Además, una empresa tiene valor para el inversor por el crecimiento de la industria en la que opera, por su posicionamiento estratégico, por la recurrencia de sus ingresos y de sus márgenes operativos, por su generación de caja o por su excelente equipo directivo, y no es automáticamente buena por cotizar y mala por ser privada. ¿O no hay empresas privadas en España que han creado una ingente cantidad de valor a sus socios y empresas cotizadas cuyos accionistas han perdido hasta la camisa? La rigurosa selección en mercados privados es fundamental, igual que sucede en mercados públicos.
“Invertir en mercados privados permite acceder a un universo más amplio de oportunidades»
Recordemos también que generalmente la inversión en mercados privados se canaliza a través de sociedades gestoras con equipos de inversión incentivados a maximizar rentabilidad para sus inversores. Esos equipos se dedican a la identificación de oportunidades de inversión y a la creación de valor en las mismas, por mecanismos como la profesionalización del equipo directivo, la internacionalización de la compañía o la consolidación sectorial. Además, seleccionan los momentos concretos de inversión y desinversión, que no es baladí teniendo en cuenta que la psicología del inversor de compañías públicas puede hacer que compre o venda en el peor momento.

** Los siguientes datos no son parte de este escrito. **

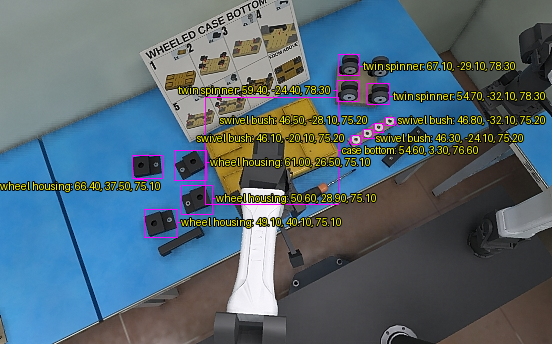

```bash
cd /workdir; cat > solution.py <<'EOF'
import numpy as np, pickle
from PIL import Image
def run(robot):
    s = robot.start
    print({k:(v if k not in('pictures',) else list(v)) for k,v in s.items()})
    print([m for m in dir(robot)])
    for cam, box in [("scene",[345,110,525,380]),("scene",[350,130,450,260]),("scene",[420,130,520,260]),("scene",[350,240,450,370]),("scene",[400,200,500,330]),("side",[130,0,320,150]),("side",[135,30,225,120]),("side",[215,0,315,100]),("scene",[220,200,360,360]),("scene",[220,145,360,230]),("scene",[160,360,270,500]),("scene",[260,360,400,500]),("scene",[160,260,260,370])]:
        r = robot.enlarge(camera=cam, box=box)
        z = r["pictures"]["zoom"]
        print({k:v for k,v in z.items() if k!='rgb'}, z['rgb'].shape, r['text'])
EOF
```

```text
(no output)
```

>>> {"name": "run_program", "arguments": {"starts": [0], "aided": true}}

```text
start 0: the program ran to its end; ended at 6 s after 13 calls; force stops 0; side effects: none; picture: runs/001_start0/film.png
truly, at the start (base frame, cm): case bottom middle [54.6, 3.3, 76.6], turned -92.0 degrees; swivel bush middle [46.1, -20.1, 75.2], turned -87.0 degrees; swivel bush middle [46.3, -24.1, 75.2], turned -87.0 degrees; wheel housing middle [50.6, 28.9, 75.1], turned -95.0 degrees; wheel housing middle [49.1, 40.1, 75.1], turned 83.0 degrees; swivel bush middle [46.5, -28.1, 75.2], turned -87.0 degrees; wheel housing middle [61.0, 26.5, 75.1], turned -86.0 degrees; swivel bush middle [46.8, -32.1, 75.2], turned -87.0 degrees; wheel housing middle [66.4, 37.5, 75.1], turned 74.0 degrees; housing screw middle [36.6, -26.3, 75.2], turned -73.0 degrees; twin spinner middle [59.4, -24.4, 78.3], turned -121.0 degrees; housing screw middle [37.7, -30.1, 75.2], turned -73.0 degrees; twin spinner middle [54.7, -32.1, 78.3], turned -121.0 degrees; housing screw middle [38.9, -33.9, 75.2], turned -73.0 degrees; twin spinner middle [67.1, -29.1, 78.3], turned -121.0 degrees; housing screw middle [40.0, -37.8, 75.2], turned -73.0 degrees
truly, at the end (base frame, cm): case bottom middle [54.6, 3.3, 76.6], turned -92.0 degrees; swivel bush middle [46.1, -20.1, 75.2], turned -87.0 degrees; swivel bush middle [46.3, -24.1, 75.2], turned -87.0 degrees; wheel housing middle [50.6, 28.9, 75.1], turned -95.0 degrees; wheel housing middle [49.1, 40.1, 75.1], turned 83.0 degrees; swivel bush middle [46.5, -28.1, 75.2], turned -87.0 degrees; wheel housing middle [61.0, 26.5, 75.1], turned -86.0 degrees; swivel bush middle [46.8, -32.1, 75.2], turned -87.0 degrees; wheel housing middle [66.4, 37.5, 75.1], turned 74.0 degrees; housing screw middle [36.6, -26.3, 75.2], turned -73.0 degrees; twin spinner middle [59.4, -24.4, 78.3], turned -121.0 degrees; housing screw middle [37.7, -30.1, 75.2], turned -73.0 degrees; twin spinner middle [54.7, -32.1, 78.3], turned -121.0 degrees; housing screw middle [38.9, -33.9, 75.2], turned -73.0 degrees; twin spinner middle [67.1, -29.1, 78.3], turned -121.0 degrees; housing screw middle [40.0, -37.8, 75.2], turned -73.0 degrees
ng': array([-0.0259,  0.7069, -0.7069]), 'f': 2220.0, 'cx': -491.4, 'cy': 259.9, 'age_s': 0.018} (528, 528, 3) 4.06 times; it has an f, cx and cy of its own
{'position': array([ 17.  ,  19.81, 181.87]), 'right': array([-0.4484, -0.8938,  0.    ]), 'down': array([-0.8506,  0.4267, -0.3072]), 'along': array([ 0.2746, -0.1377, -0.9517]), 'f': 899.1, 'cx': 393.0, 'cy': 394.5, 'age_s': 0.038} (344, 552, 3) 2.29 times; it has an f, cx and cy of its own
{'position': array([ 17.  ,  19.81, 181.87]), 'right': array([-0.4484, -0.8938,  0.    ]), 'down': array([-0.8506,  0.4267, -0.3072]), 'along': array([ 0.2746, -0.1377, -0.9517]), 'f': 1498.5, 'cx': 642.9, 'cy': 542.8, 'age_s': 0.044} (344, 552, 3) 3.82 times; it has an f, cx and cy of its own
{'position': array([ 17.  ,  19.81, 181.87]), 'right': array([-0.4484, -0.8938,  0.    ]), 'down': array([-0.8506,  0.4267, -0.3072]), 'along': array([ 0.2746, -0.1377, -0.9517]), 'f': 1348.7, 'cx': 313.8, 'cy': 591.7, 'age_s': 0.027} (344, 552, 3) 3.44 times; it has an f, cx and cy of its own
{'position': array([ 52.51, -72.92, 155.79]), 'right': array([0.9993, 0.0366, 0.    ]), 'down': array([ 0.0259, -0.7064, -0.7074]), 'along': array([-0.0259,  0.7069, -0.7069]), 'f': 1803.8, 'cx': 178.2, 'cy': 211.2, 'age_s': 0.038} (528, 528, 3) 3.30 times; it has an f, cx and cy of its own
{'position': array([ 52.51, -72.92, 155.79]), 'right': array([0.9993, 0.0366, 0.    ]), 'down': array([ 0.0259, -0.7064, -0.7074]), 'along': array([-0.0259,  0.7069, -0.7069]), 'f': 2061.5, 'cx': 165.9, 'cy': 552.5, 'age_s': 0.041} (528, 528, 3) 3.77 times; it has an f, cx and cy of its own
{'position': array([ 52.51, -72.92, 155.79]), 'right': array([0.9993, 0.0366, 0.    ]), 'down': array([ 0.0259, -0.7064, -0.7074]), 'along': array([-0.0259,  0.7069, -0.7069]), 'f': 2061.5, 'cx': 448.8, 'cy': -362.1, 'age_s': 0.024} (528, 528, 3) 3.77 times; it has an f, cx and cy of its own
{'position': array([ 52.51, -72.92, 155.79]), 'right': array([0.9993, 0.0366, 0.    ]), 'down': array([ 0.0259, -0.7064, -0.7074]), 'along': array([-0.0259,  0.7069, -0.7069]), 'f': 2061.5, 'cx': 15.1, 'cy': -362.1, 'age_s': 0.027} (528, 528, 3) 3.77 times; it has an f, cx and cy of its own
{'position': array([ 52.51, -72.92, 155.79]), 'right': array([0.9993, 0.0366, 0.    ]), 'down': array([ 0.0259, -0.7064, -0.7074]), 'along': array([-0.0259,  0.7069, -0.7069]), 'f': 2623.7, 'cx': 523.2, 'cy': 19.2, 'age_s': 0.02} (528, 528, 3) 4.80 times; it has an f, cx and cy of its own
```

Más allá de los argumentos, los números no engañan. En España, la gestión de capital privado a través de este tipo de entidades ha sido creciente, pasando de menos de 300 gestoras de private equity y venture capital en 2016 a casi 650 en 2024, y más que duplicando los capitales en gestión en dicho período para situarse en 58.500 millones de euros en 2024. La inversión de estas entidades en empresa privada se ha consolidado como una de las fuentes de financiación más valiosas para empresas familiares sin una sucesión clara o que buscan un socio que impulse sus operaciones.
Y entonces, ¿no hay riesgos? Pues claro que sí. Tener claro que la inversión en mercados privados tiene una razón de ser muy válida no implica que no haya riesgos. Entre ellos destacan la iliquidez de las inversiones, la credibilidad de las valoraciones periódicas o la incapacidad de los “fondos semilíquidos” de atender los reembolsos periódicos que prometen. Además de una mayor complejidad operativa cuando la inversión es vía compromisos y llamadas de capital en lugar de vía desembolso directo.
En definitiva, el camino no es demonizar la categoría completa sino ofrecer productos de calidad que vayan dirigidos al inversor adecuado, en la proporción adecuada y teniendo en cuenta los riesgos asociados.
Juan Carlos Ureta Estades es Director de Desarrollo de Negocio en Renta 4 Banco.